Massive cancellations

Let $a_n$ be an increasing sequence of positive integers which grows really fast, say $a_{n+1} > \exp(a_n)$. Take $A = \{10^{-1}, \sum 10^{-a_n}\}$. Then $d_A(a_n) \leq 2\cdot 10^{- a_{n+1}} \leq 2\cdot 10^{-\exp a_n}$, so $A$ cannot be tame.

EDIT. One could replace $1/10$ by some transcendental $0<x<1$ such that $\sum x^{-a_n}$ is transcendental as well. This gives an example of a non-tame $A$ consisting of transcendental elements.

Here's an argument that for $A$ a finite set of algebraic numbers, $d_A(n)$ decays at most exponentially.

Suppose $A$ is contained in some number field $K$. For $x\in K^\times$, there's a product formula $$ \prod_v |x|_v=1, $$ where $v$ runs over the valuations on $K$ and $|\cdot|_v$ is a suitably normalized absolute value. In order for some absolute value to be small, the product of the others must be large.

For fixed $A$, there is a finite set of places $P$ of $K$ such that $|x|_v\leq 1$ for all $x\in S_A(n)$ whenever $v\not\in P$ ($P$ consists of all the Archimedean places, and the non-Archimedean places dividing denominators of elements of $A$). It's not hard to see that for fixed $v$, $\max \{|x|_v:x\in S_A(n)\}$ grows at most exponentially in $n$.

In our case, $K$ is embedded in the real numbers. Let $v_0$ be the valuation coming from this embedding.
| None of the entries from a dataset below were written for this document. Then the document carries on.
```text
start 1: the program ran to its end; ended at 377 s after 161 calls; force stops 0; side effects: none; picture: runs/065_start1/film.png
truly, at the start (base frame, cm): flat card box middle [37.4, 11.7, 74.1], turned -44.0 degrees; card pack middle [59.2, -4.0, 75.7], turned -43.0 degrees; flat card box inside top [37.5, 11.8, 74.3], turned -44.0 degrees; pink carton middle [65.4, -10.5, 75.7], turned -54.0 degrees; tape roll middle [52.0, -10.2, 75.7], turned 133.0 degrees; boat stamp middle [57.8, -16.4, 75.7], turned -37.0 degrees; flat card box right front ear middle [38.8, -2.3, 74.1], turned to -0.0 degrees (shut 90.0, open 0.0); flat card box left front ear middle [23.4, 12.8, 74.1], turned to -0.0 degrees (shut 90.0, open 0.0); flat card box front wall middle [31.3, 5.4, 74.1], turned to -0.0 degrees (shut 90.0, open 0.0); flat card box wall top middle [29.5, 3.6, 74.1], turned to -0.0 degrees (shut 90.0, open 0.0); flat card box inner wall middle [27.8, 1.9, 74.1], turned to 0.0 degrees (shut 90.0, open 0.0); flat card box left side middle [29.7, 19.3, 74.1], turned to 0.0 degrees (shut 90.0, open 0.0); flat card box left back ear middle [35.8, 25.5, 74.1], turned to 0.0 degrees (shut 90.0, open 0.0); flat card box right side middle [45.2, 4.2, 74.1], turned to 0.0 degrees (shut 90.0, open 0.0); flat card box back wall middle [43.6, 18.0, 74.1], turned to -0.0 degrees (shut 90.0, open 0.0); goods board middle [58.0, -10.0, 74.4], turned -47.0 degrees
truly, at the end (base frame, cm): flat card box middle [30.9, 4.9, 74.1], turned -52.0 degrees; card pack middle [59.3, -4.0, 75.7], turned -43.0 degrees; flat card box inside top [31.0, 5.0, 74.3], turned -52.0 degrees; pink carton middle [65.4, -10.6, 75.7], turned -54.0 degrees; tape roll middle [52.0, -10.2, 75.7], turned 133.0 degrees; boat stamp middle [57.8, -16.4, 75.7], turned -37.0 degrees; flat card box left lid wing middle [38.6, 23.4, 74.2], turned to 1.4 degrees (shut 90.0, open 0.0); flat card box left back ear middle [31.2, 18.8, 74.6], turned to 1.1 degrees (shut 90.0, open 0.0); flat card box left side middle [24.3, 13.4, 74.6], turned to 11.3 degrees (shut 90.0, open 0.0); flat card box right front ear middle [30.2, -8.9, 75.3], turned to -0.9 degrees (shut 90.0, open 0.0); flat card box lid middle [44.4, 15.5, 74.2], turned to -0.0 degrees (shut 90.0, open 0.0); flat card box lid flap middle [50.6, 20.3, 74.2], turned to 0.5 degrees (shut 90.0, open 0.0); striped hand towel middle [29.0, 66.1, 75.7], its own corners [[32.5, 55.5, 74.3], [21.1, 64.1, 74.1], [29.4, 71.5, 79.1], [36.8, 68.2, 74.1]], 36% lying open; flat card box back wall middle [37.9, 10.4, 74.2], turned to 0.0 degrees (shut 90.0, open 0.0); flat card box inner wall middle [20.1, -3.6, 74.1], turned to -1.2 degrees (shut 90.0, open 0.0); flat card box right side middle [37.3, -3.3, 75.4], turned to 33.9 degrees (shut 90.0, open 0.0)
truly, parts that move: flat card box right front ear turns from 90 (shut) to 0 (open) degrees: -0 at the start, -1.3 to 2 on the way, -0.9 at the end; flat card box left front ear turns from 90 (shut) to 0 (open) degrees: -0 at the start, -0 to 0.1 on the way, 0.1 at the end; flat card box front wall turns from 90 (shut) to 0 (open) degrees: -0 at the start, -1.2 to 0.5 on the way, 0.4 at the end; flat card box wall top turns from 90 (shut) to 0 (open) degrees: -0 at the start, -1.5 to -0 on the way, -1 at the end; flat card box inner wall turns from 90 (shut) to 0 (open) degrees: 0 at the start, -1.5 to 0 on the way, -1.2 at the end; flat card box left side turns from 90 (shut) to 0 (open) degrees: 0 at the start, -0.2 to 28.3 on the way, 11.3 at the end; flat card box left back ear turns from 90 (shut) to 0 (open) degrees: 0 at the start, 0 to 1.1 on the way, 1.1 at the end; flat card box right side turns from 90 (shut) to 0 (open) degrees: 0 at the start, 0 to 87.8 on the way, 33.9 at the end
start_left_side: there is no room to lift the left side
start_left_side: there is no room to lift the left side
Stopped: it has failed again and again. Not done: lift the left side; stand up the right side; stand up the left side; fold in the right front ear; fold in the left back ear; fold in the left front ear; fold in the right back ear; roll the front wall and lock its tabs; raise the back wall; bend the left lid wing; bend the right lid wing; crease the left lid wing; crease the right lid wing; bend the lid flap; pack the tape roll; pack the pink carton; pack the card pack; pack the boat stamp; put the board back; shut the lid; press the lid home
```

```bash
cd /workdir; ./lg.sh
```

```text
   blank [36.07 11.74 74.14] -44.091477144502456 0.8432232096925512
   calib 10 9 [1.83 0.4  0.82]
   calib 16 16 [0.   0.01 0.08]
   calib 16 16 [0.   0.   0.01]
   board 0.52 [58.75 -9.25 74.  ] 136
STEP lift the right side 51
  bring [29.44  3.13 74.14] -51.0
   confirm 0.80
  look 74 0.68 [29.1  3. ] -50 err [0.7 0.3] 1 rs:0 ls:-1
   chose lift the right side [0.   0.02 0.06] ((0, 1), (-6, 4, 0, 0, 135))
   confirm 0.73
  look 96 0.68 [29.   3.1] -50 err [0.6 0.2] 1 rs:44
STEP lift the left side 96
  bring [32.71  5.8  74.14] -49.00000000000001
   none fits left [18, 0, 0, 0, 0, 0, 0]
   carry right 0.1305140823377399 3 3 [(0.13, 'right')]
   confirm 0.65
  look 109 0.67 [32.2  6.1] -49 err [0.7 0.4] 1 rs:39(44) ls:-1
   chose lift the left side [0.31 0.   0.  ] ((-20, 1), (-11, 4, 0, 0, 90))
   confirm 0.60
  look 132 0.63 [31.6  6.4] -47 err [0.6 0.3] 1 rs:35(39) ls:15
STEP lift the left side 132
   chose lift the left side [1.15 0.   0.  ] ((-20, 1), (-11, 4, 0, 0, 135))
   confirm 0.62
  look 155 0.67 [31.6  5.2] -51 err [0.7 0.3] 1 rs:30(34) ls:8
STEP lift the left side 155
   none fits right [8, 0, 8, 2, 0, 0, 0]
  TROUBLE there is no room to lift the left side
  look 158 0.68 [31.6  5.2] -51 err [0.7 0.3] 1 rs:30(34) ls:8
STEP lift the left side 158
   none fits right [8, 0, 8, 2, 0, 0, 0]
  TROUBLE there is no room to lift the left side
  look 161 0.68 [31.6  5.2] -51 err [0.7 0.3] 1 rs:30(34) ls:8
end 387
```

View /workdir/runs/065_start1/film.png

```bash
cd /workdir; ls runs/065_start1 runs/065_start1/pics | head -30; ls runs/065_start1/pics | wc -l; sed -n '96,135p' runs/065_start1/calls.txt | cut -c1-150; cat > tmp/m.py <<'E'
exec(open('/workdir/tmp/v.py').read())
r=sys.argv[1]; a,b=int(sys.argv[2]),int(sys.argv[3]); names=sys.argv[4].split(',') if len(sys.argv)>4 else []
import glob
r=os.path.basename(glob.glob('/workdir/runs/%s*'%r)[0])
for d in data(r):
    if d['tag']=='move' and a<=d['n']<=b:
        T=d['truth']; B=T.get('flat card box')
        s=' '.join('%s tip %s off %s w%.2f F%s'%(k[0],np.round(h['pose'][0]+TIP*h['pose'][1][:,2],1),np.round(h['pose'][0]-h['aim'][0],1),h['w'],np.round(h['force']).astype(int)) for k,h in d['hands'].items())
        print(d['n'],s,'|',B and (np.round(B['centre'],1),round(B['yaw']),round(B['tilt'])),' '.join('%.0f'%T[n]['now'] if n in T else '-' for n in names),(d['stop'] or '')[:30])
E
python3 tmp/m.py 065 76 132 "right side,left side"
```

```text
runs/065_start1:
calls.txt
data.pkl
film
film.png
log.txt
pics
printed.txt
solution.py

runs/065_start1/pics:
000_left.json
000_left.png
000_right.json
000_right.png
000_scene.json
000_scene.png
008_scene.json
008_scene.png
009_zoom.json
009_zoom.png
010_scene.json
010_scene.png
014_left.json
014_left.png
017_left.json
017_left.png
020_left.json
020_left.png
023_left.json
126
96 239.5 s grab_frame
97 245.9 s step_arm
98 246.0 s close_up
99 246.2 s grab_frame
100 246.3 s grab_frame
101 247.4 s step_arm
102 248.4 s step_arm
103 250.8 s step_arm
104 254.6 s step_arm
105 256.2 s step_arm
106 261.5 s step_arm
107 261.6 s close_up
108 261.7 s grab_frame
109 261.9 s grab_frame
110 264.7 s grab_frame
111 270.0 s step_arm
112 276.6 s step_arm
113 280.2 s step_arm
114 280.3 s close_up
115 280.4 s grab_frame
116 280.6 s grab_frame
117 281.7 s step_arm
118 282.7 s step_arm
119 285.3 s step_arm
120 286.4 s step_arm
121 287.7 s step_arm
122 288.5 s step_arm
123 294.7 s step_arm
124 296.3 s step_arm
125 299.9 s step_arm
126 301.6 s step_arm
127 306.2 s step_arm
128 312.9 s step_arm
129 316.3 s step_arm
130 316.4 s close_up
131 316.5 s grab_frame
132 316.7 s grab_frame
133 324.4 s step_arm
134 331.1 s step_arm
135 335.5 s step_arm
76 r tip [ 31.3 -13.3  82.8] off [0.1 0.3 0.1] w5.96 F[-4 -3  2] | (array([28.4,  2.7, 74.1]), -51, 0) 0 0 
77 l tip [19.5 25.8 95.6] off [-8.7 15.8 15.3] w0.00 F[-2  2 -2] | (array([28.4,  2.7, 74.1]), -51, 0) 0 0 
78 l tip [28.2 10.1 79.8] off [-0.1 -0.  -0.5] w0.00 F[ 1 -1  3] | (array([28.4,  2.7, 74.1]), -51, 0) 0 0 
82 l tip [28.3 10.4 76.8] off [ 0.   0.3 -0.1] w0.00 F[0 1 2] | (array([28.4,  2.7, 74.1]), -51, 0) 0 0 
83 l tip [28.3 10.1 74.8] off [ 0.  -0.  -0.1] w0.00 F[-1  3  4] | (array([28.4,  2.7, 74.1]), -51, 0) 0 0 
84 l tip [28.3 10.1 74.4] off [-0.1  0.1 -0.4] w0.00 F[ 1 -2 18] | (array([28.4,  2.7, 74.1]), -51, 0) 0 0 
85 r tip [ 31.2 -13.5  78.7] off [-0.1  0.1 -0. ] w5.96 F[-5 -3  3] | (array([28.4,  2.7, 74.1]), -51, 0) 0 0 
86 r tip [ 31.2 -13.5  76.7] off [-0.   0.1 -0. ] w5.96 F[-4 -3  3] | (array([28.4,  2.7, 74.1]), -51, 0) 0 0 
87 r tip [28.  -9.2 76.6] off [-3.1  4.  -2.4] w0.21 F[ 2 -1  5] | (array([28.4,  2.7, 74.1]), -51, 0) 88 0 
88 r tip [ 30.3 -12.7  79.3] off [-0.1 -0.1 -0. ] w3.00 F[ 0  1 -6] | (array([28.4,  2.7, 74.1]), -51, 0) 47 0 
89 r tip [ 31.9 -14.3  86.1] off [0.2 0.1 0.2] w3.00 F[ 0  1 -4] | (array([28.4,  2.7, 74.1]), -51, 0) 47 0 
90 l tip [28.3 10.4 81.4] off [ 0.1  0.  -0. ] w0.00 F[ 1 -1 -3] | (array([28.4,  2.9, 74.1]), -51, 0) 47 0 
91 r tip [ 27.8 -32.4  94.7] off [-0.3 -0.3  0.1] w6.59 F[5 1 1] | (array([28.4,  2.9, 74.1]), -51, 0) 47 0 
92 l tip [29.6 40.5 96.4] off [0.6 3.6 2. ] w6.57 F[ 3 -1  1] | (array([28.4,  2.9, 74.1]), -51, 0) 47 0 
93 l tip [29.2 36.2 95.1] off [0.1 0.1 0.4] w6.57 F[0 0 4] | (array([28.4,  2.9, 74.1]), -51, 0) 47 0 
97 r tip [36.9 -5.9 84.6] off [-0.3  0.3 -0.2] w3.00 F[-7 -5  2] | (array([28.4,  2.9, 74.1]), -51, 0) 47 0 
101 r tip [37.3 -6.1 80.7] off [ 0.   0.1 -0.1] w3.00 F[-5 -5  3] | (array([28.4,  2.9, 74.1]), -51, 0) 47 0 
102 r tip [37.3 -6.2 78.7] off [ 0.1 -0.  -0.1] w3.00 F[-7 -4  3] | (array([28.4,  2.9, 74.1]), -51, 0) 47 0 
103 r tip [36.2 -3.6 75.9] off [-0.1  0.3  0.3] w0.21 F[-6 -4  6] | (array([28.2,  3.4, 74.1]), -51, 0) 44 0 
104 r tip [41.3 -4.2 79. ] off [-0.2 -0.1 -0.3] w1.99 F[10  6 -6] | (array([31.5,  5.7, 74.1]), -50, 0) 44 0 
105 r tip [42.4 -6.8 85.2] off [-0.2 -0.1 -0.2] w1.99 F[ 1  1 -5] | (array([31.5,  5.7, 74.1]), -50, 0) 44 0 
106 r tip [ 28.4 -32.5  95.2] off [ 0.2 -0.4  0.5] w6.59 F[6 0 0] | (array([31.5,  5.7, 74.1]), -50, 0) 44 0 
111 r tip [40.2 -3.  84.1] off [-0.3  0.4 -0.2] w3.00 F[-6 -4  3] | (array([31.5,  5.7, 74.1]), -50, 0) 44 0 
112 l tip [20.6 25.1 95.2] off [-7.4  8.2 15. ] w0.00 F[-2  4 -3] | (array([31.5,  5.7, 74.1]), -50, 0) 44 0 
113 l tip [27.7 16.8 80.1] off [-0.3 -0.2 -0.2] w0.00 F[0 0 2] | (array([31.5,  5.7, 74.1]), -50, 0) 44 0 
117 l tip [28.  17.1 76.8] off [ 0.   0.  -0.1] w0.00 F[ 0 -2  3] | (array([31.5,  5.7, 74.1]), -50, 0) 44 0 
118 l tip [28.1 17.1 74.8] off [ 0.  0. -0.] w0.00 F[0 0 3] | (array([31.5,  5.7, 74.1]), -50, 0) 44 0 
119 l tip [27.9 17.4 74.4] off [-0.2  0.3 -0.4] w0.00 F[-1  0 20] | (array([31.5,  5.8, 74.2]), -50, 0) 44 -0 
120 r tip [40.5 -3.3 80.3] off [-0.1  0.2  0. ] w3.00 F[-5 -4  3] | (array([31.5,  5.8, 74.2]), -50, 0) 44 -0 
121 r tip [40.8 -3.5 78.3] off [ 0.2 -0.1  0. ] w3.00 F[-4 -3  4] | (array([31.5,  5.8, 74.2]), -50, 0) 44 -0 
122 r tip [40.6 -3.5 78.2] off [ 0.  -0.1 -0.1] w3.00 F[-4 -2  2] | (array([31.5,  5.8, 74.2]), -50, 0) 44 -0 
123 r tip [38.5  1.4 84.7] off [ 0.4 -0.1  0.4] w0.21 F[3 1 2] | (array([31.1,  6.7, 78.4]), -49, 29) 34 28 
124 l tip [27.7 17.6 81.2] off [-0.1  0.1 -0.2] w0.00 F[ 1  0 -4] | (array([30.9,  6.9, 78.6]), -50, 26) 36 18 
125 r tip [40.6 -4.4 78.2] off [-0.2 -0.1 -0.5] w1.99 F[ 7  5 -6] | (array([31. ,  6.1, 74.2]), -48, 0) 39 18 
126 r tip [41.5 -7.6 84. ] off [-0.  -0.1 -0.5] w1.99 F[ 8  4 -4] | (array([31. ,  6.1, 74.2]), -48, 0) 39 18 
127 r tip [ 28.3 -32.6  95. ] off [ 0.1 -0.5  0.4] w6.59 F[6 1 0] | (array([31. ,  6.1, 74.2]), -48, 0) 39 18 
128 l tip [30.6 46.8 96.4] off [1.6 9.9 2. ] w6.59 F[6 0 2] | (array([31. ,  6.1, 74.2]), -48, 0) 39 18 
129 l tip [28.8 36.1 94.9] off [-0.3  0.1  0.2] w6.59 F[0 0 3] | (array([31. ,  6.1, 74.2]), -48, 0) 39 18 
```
Since the number of $v$ for which $|x|_v>1$ is bounded, we have \begin{gather} d_A(n)=\min \big\{|x|_{v_0}:x\in S_A(n)\backslash\{0\}\big\}=\min\left\{\prod_{v\neq v_0}|x|_v^{-1}\right\} \geq\min\left\{\prod_{v\in P\backslash\{v_0\}} |x|_v^{-1}\right\}. \end{gather} The right hand side decays at most exponentially, so the left hand side does too.

You can do this without much number theory. View your field as a finite-dimensional vector space over $\mathbb Q$. Then every element acts linearly on the field, so it acts as some matrix with rational entries. The actual element you want to bound is an eigenvalue of this matrix.

We can lower bound it by lower bounding the determinant and upper bounding the other eigenvalues. Observe:

The entries grow at most exponentially, so the other eigenvalues grow at most exponentially. Because the number field is a field, the element is invertible, so the determinant is nonzero. The denominators of the entries grow at most exponentially, so the denominator of the determinant grows at most exponentially.

Then you get a lower bound on one eigenvalue by division and the fact that the numerator of the determinant must be at least $1$.

This is connected to the valuations proof as follows: the valuations at $\infty$ are just the absolute value of the eigenvalues, and the others are related to the powers of different primes dividing (denominators of ) entries of the matrix.